REICHARD: Glad you’re here. Well, let’s start with the baseline. What is the legal definition of hate speech?
LANGHOFER: There actually isn't a legal definition of hate speech, which is what really creates the problem in First Amendment context, because what might be hateful to one person may not be hateful to another person. And so we have taken the approach in America to have a very broad protection of speech so that the government doesn't get to define whose speech they think is hateful and thus prohibited and whose speech they think is okay and thus not prohibited.
EICHER: Okay, so going beyond the legal definitions which don't exist, are there uniform policies about hate speech on college campuses? Or is this just an ad hoc kind of case by case thing?
LANGHOFER: It is an ad hoc case by case thing, which is what creates the problem. So what the Supreme Court has said is that the government cannot look to the content or the viewpoint of somebody’s speech in order to prohibit that speech. And so when a government official looks at somebody's speech and says, “Well, that viewpoint is hateful, therefore, I'm going to prohibit it”, the government or the Supreme Court has said that that is unconstitutional. And so what you see is there is no uniformity across the college campuses, because it is a subjective determination, which is what the Supreme Court has said the First Amendment prohibits.

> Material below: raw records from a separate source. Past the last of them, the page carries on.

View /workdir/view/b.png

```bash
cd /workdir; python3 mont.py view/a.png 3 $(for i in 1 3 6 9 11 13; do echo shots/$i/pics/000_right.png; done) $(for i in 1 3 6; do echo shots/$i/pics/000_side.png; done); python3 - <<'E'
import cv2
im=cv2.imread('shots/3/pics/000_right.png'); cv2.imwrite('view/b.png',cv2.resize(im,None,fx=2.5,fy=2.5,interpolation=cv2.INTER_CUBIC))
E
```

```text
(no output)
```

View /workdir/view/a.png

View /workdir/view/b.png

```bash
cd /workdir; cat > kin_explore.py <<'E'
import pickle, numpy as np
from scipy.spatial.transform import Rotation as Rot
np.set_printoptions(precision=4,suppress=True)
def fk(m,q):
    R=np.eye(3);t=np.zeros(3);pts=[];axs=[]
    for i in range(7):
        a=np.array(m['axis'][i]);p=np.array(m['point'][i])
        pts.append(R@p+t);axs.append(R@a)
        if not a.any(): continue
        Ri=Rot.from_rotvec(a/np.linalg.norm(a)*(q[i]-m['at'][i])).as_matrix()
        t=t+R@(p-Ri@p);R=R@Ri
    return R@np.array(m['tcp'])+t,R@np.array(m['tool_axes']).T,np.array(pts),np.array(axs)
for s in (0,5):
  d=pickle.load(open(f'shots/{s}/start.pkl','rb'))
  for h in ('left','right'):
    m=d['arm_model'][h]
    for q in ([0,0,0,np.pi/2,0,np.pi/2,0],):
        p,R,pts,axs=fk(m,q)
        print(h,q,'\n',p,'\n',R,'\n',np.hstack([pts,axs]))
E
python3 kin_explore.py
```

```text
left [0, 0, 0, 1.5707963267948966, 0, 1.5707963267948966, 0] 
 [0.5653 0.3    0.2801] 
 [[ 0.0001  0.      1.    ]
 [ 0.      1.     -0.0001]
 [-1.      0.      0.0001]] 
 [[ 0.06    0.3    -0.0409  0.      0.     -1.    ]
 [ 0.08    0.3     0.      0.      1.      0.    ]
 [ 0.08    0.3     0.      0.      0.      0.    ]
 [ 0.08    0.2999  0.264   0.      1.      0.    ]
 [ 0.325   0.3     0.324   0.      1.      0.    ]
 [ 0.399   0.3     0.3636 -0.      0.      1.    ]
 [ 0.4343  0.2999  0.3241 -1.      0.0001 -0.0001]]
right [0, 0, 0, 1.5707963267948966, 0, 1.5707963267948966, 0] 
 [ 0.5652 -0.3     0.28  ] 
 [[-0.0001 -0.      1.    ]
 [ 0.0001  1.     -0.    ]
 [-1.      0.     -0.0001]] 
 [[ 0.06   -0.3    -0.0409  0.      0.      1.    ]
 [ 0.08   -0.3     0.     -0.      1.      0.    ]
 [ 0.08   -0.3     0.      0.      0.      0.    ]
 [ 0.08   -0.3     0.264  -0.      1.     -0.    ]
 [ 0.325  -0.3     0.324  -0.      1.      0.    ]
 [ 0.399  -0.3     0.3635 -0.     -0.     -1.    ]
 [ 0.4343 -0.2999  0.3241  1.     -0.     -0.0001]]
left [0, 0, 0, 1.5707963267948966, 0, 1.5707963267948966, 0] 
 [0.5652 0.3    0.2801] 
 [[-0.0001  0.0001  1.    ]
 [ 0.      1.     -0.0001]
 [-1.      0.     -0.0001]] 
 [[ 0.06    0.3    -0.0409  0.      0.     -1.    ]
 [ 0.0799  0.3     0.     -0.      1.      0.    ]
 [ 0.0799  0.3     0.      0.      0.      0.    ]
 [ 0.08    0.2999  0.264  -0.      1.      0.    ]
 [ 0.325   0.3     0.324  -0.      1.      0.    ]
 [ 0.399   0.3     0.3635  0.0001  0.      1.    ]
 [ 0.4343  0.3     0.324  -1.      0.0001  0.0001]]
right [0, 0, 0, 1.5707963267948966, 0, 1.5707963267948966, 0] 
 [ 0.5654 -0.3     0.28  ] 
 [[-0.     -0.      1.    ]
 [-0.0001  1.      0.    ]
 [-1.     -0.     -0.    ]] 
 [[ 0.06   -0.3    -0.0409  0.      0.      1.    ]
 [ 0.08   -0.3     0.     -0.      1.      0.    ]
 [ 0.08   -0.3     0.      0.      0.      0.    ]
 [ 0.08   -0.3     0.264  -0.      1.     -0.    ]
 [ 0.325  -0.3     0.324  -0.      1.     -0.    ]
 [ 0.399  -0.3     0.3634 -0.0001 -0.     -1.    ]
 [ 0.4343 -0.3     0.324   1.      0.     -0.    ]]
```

REICHARD: You know, we've heard the chants "from the river to the sea, Palestine will be free" from those who are supporting Hamas, meaning Palestinian control over the entire territory of Israel's borders, from the Jordan River to the Mediterranean Sea. Now, some say that is not anti-semitic, it's only anti-zionist, Tyson, what do you make of that argument?
LANGHOFER: Well, I mean, I think that if you're advocating for the complete annihilation of a people group from a certain, you know, country, that that makes it difficult to argue that, you know, your that your argument against simply a country as opposed to, to a people group. But I mean, I think that the debate that we're having here, about what type of rhetoric that we can engage in, in a very, very politicized and highly inflammatory environment, is the very debate that the First Amendment is designed to protect. And what the Supreme Court has said, is that the highest principle of our First Amendment jurisprudence is to protect the thought that we hate. But I think that's what our First Amendment calls us to, is to protect those things. Now, obviously, there are certain limits. So if there are people calling for imminent violence against anyone, regardless of who they are, that's not protected. But if they're arguing in general for broader principles, then that is protected, even if we think that principle is hateful or wrong.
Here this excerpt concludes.